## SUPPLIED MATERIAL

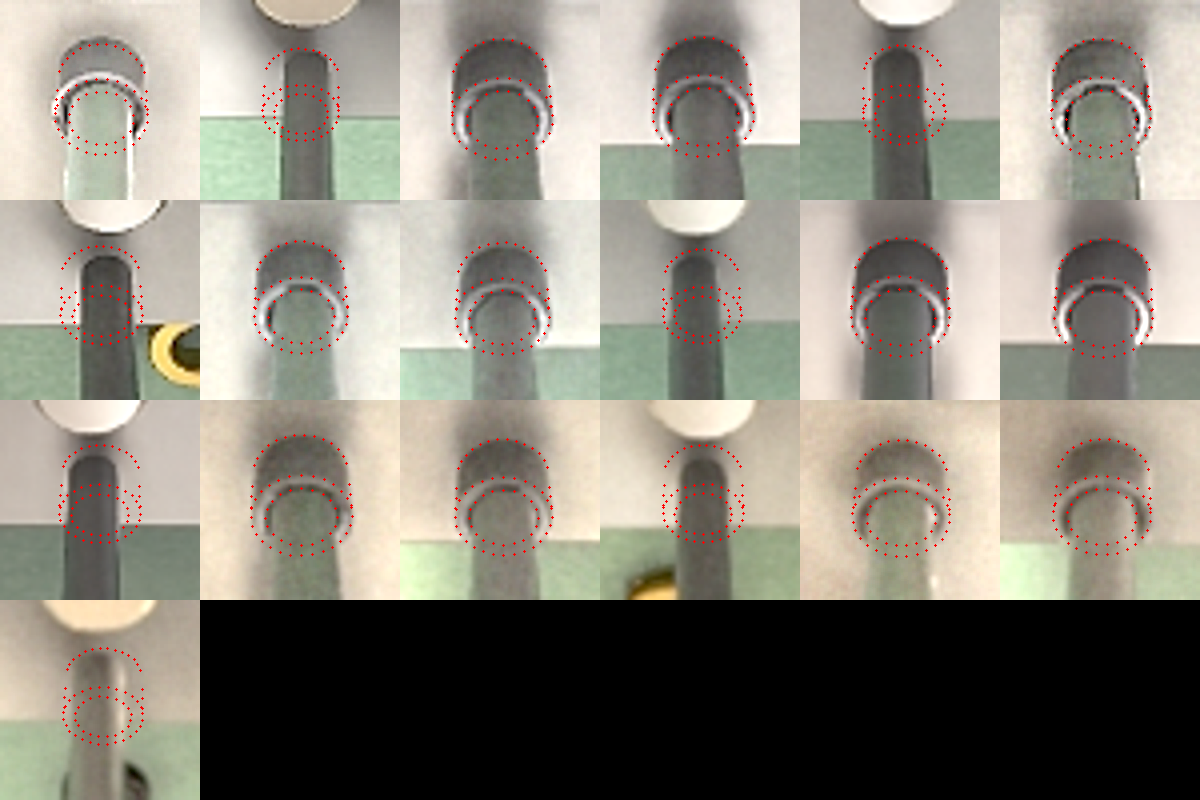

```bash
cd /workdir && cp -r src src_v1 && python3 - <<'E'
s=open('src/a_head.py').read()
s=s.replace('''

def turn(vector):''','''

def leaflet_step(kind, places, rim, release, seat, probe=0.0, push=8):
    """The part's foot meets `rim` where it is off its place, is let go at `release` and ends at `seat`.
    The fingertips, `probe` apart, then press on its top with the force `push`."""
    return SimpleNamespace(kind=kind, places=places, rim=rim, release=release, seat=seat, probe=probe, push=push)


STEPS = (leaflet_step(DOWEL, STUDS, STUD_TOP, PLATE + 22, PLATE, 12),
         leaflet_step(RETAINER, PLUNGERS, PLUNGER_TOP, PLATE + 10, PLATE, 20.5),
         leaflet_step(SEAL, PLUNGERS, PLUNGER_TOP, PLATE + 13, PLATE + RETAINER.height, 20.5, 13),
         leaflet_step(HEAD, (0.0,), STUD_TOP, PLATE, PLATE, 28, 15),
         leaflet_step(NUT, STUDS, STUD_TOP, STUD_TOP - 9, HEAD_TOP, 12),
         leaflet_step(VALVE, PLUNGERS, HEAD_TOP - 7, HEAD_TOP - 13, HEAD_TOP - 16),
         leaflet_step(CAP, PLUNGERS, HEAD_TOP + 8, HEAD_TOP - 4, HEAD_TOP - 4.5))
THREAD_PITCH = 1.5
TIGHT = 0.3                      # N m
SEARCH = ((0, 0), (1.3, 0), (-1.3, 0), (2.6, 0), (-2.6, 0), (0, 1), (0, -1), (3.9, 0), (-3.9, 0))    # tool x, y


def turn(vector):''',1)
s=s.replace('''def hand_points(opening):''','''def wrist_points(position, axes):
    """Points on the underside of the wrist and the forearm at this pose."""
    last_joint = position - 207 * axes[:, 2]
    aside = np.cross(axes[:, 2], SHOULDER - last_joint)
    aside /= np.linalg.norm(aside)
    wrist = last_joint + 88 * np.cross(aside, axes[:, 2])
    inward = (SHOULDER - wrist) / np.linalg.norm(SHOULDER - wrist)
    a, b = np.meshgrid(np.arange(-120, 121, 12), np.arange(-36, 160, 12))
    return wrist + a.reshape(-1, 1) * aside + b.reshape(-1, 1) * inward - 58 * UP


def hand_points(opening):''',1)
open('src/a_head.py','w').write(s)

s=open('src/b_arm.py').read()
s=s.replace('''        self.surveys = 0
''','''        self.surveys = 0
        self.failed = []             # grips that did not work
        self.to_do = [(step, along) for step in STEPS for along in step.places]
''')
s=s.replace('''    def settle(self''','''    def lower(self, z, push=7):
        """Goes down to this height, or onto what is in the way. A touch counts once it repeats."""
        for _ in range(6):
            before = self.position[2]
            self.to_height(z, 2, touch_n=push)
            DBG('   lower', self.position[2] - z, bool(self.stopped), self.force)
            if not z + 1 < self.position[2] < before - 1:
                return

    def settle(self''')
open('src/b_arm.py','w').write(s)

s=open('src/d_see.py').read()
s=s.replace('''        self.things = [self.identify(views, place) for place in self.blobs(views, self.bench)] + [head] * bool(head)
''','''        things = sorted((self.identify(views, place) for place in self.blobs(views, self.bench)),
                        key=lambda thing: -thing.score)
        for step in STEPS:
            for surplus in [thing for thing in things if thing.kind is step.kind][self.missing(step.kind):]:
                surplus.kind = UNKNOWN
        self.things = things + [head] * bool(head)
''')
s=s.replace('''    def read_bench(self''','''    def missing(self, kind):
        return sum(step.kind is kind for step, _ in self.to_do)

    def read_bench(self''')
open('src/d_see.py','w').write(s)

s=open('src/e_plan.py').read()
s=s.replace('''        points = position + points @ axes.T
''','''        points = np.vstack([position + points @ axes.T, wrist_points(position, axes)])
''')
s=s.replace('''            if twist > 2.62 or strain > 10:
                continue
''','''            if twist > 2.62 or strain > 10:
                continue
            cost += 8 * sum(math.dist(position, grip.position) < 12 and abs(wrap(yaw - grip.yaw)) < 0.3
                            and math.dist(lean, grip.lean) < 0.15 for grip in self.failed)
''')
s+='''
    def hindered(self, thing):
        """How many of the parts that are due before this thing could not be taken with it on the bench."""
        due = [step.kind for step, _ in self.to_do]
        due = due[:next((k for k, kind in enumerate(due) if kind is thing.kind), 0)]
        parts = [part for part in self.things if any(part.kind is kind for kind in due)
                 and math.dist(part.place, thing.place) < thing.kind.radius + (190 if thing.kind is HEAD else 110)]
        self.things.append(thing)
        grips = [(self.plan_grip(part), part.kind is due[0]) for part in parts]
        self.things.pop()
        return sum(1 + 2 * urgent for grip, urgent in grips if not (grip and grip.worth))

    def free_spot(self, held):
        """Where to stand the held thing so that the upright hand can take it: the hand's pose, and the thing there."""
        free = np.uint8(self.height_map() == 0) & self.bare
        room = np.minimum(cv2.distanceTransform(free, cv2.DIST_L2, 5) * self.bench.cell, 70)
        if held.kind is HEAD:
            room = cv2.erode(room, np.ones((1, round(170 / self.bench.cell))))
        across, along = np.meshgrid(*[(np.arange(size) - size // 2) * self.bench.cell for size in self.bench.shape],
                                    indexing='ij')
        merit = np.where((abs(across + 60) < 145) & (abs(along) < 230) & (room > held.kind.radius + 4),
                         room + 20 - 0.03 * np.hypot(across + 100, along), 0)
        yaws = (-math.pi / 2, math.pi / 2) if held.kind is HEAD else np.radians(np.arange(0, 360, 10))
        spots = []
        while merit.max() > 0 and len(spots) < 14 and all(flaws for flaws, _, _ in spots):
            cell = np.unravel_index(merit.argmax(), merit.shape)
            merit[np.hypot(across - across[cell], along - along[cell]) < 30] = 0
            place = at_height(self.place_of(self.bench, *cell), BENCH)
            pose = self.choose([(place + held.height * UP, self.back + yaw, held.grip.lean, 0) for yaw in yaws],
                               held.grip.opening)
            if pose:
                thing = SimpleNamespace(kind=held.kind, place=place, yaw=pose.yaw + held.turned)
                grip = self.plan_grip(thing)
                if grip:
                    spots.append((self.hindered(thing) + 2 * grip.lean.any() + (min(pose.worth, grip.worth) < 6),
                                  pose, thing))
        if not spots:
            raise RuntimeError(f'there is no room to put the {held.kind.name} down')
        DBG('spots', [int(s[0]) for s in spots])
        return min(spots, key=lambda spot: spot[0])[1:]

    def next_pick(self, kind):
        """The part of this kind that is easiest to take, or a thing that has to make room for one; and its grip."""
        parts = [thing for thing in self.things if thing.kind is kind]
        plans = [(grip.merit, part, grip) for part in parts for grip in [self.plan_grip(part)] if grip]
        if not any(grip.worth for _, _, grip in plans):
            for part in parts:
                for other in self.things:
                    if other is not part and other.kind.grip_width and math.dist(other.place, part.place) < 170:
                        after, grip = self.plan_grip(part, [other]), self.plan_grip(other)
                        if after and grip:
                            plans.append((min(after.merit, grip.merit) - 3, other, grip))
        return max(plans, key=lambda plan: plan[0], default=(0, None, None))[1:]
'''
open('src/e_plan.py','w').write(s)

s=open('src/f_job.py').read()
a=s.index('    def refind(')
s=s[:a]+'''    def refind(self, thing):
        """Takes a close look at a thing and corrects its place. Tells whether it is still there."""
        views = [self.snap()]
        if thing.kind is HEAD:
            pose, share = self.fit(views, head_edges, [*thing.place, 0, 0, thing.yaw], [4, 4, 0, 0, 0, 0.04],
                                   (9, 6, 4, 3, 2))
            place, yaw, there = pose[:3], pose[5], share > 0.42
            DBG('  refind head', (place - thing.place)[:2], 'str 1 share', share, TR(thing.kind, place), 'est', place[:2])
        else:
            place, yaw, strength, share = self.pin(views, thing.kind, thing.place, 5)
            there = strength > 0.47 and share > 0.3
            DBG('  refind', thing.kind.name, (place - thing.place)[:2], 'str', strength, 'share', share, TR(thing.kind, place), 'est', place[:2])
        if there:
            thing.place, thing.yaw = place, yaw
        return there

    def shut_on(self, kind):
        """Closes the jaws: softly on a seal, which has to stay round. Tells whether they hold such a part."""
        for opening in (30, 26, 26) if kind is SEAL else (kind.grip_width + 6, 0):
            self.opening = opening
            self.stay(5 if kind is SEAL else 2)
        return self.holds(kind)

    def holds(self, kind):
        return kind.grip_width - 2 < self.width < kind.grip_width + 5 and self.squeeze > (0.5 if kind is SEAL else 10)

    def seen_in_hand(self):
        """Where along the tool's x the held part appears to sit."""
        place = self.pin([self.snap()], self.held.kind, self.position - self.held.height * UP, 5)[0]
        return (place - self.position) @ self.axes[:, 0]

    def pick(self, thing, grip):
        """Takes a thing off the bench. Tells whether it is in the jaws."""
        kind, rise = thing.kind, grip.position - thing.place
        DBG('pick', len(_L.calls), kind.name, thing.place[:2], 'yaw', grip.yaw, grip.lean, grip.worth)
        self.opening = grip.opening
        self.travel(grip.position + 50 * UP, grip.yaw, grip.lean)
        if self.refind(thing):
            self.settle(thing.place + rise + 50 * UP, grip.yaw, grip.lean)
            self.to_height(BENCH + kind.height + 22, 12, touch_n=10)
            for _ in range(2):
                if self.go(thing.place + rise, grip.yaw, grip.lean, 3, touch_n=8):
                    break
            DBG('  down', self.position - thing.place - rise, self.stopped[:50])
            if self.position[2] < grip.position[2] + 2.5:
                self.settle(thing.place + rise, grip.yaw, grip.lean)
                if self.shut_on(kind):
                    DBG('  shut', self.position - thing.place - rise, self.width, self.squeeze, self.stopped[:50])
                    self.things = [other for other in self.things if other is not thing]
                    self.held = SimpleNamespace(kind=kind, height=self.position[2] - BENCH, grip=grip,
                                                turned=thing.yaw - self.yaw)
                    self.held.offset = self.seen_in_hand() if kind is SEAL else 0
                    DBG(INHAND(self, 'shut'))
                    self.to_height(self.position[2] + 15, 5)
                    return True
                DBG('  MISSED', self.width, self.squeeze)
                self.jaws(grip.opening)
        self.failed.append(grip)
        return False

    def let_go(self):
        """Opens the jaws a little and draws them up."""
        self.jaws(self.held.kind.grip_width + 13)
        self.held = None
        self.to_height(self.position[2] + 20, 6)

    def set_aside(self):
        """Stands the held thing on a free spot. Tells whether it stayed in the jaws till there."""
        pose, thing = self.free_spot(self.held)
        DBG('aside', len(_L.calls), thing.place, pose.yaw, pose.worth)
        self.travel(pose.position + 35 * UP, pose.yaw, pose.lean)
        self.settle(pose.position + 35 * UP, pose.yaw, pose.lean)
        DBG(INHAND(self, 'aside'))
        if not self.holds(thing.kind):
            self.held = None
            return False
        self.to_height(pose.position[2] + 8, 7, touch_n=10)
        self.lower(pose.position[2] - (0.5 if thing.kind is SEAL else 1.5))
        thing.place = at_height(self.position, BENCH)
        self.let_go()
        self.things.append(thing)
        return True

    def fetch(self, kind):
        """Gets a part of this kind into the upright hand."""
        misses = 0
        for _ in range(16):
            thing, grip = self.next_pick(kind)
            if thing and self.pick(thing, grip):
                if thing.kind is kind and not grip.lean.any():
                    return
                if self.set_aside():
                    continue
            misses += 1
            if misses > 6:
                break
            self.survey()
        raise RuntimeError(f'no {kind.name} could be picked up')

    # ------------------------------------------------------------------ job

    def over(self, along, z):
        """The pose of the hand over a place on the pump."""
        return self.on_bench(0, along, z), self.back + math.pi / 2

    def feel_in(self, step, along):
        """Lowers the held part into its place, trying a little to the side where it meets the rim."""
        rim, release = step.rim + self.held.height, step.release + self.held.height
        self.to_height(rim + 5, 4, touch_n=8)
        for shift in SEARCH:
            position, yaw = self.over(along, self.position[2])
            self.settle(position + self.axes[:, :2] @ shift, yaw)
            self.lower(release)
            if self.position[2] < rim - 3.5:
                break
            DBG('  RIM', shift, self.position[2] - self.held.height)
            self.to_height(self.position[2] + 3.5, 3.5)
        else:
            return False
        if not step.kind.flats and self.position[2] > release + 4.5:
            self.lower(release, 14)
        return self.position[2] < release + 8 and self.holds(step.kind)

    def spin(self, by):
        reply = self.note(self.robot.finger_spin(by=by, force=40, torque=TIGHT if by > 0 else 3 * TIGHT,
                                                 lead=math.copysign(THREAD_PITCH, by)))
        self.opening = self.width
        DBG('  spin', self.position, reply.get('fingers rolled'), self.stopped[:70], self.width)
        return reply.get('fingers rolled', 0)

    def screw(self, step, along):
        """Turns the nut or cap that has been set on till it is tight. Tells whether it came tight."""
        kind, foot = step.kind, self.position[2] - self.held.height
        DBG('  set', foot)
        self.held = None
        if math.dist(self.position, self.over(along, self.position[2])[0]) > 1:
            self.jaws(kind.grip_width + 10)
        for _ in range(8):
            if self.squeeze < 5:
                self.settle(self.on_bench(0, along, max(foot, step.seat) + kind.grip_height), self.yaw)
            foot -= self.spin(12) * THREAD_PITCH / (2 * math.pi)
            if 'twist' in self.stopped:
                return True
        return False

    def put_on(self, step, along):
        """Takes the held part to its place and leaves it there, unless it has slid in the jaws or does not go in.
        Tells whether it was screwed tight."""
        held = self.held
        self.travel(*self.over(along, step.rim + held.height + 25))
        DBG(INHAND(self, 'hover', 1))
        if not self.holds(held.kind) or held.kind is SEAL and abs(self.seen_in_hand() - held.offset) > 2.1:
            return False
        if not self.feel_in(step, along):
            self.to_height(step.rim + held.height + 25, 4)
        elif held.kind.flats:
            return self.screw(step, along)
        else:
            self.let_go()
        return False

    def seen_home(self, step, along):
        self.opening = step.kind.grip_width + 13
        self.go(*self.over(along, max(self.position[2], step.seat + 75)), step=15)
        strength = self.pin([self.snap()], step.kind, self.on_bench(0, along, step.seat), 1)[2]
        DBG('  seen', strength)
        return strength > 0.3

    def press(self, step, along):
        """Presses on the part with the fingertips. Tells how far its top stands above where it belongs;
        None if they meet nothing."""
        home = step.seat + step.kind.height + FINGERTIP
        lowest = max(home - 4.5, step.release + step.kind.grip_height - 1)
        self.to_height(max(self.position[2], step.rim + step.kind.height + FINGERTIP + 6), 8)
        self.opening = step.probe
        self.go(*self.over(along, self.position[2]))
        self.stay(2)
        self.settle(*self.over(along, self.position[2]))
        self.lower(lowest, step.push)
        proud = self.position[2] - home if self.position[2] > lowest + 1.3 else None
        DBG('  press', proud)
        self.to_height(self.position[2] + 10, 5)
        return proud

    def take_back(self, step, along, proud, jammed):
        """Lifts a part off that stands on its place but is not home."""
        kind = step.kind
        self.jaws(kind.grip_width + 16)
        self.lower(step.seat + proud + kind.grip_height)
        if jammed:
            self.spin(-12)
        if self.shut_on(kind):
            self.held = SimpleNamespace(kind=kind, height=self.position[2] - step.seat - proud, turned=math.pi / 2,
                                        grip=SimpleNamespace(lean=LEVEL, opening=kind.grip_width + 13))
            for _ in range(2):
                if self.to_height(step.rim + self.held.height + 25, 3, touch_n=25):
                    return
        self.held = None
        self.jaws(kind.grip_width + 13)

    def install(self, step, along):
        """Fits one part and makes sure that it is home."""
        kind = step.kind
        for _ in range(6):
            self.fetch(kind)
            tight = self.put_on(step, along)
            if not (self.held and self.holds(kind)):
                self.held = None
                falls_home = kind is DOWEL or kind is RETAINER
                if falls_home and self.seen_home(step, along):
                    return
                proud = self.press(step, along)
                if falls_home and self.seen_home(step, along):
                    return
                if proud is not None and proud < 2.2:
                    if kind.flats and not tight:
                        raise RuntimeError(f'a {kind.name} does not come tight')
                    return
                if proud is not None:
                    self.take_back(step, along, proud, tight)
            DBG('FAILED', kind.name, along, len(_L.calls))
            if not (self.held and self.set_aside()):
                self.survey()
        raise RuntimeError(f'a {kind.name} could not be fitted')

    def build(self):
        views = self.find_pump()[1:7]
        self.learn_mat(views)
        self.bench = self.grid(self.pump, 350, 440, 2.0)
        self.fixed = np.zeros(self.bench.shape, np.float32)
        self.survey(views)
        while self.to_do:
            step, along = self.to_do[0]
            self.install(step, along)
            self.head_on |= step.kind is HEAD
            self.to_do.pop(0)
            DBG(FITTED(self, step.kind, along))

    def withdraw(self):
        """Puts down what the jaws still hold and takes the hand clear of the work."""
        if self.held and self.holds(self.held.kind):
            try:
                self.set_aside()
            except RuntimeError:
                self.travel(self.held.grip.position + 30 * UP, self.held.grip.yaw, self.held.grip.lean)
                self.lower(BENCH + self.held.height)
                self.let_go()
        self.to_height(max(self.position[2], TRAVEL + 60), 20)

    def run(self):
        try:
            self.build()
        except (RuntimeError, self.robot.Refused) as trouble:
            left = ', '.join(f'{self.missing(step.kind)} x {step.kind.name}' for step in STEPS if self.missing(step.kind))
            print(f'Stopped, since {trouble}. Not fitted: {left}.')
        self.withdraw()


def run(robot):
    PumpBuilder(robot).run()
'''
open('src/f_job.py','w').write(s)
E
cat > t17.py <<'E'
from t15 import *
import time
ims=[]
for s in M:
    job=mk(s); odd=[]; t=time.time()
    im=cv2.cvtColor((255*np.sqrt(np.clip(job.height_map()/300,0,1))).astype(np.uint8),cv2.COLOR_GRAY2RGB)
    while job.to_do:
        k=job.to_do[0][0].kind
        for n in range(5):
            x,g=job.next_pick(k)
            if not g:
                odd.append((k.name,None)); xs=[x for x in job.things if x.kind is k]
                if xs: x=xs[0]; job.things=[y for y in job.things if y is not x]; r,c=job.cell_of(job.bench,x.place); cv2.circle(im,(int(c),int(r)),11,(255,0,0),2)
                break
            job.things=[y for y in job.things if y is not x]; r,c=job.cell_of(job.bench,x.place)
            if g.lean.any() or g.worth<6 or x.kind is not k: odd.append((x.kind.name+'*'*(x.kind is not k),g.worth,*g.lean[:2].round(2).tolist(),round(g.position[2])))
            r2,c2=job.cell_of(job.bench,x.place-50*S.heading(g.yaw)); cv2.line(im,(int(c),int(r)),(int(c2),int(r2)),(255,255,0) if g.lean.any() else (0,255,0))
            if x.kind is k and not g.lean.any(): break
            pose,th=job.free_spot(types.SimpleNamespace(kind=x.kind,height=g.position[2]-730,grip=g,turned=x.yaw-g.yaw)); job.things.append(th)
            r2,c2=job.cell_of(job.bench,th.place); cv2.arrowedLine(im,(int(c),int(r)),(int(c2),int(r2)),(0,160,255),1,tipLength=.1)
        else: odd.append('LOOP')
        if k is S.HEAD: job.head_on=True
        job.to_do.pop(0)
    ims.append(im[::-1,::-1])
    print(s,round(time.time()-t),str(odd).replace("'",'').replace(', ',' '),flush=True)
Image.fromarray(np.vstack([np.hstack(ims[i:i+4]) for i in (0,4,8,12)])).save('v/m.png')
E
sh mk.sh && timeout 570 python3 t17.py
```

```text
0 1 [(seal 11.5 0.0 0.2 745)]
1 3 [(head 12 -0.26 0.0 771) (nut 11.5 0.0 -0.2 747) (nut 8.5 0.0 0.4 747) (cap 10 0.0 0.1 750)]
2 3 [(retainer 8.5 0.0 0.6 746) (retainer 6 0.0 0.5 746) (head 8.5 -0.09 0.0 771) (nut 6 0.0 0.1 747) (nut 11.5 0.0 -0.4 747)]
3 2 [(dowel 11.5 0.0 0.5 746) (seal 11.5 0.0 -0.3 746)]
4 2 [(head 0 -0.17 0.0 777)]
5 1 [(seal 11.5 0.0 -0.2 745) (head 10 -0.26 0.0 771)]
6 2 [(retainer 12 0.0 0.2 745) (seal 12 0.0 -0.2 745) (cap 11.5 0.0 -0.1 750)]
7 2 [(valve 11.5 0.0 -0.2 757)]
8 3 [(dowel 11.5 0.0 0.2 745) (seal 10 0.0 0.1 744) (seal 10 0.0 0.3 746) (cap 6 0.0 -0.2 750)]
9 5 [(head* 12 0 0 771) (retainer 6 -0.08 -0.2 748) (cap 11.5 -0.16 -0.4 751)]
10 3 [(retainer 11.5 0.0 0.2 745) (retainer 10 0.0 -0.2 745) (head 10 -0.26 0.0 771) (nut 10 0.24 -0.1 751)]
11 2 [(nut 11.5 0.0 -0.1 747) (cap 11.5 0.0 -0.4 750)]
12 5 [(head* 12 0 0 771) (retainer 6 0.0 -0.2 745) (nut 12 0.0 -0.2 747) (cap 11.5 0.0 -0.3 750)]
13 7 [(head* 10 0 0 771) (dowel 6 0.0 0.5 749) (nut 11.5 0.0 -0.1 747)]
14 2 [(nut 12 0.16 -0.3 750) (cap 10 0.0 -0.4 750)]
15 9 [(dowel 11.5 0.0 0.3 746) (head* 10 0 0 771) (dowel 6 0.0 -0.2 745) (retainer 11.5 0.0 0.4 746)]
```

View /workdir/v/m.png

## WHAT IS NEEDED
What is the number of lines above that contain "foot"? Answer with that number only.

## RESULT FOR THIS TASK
5